Written by Teddy Gentry, Randy Owen, and Ronnie Rogers
Radio & Records
#1 (1 week)
April 14, 1995
A remarkably poor song that is performed remarkably well.
The Road to No. 1
After “Reckless” topped the chart in 1993, Alabama went top ten with “T.L.C. A.S.A.P.” Then they released two of their best singles ever back-to-back, and radio didn’t embrace them as well as their earlier hits. “The Cheap Seats” was their first single to miss the top ten since 1979, despite having more personality than most of their nineties chart-toppers. Then, they previewed Greatest Hits Vol. III with the devastating ballad “We Can’t Love Like This Anymore,” which went top ten. It took the second single from Hits to put them back on top.
The No. 1
“Give Me One More Shot” is terribly written. It’s nonsensical at times, haphazardly putting together “down on my luck” tropes while also aiming to be inspirational in its resilience.
But it’s hard to pull that off with lyrics like this:
If you could see how I’m living, and this old car I drive
Well you’d probably ponder and even wonder why I even want to stay alive
The chorus isn’t any better: “Give me one more chance, I’ll learn to dance the dance.”
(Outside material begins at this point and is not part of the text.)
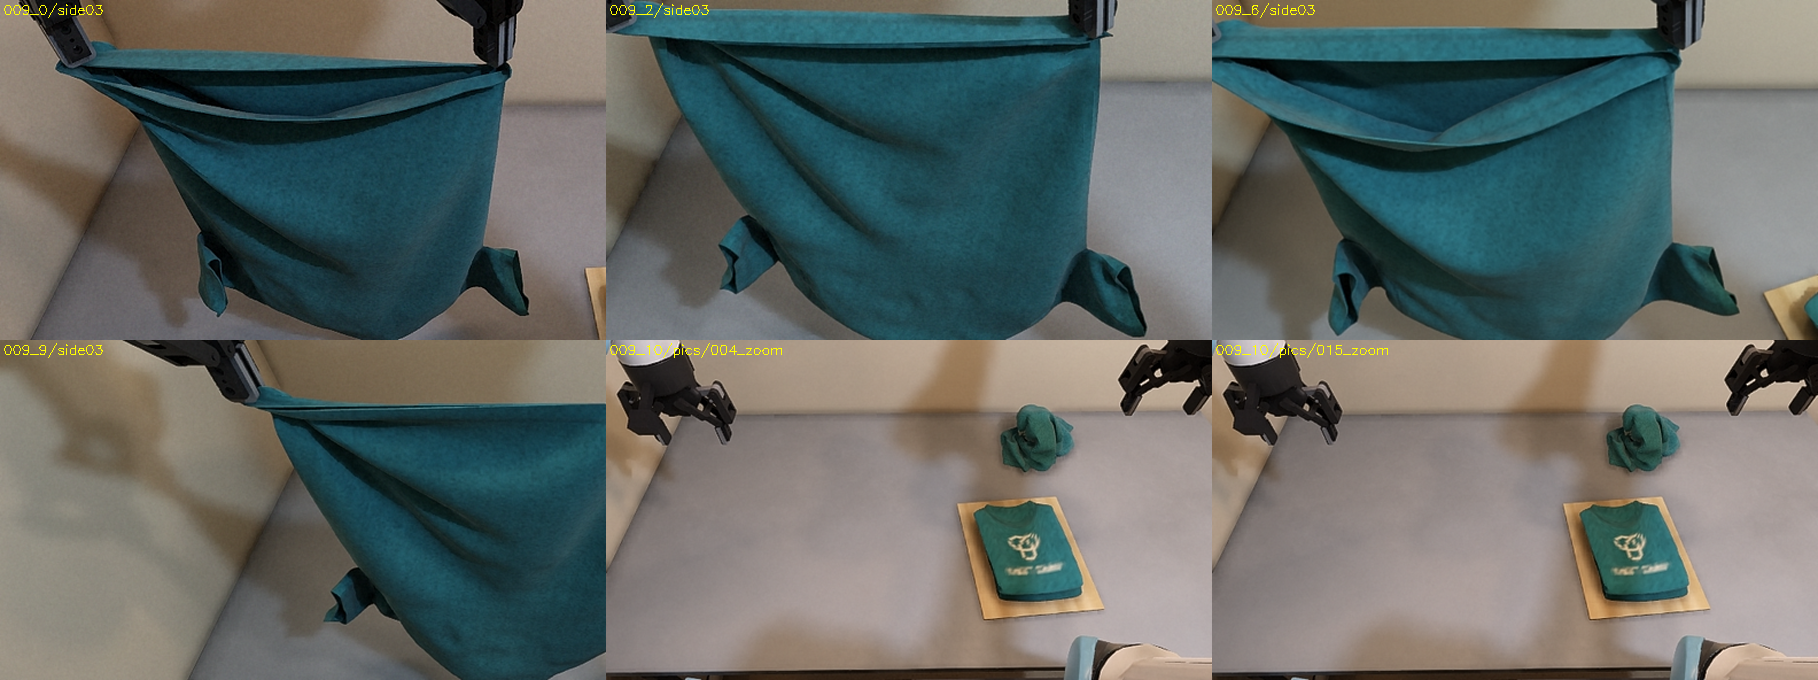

But I have to say that Randy Owen sings it quite well, and he sounds fully committed to the silly words coming out of his mouth. It’s almost like he’s singing a mea culpa to radio: “Hey, I know we got all creative and meaningful with our last two singles and y’all didn’t like that, so here’s a generic midtempo number that you can play between advertisements.”
Skip this one and check out “The Cheap Seats” and “We Can’t Love Like This Anymore.”
This won’t be the last time in the nineties that radio played the wrong Alabama singles.
The Road From No. 1
Alabama’s next two singles will also go No. 1, and we’ll cover both of them in 1995.
“Give Me One More Shot” gets a D.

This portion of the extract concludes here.